There are well enough good answers here, but no one's suggested this method yet, so I'll add it.
Method $1$ - (Secant Approximation)
We can take two simple perfect squares that straddle $2017$. We're just getting a rough estimate, so we'd prefer numbers to be easy to work with than near $2017$. For example, $1600\leq 2017\leq 3600$. The secant line passing $(1600,40)$ and $(3600,60)$ should approximate $\sqrt{x}$ in the interval $[1600,3600]$. This gives us: $\sqrt{x}=24+\frac{x}{100}+\varepsilon_1(x)$. *
So, $\sqrt{2017}\approx44$. Finally, we can check the squares of $43,44,45,\ldots$ and find our answer.
Method $2$ - (Mean of $2$nd Degree Taylor Polynomials)

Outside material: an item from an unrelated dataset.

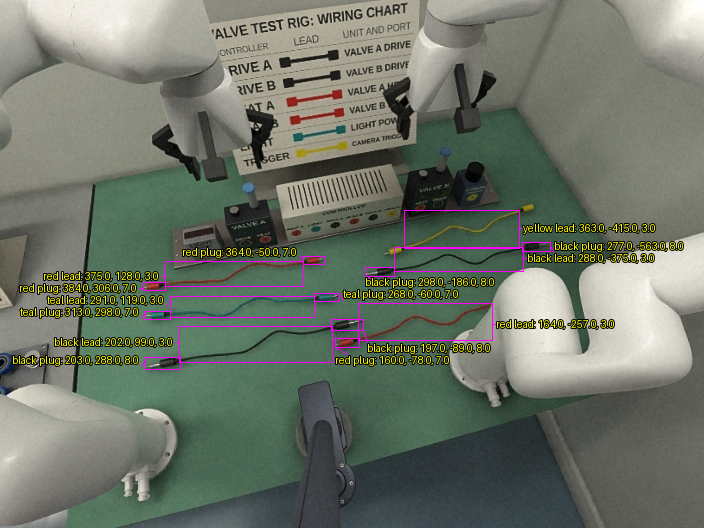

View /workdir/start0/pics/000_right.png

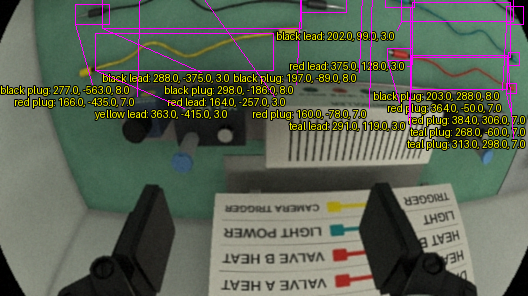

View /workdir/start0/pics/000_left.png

We can make method $1$ slightly more accurate, though it's not really vital to do so. The $2$nd degree Taylor expansion of $\sqrt{x}$ at $x=a$ is $T_a(x)=\sqrt{a}+\frac{x-a}{80}+\frac{(x-a)^2}{8a\sqrt{a}}$. Then the mean of $T_{1600}$ and $T_{3600}(x)$ should be a good estimate for $\sqrt{x}$ near the centre of the interval $[1600,3600]$. Then $\sqrt{x}=60+\frac{x-2600}{80}-\frac{1}{2\cdot8}\left(\frac{(x-1600)^2}{40^3}+\frac{(x-3600)^2}{60^3}\right)+\varepsilon_2(x)$.** Hence, $\sqrt{2017}\approx45$ and we can check the squares of nearby integers, as in method $1$.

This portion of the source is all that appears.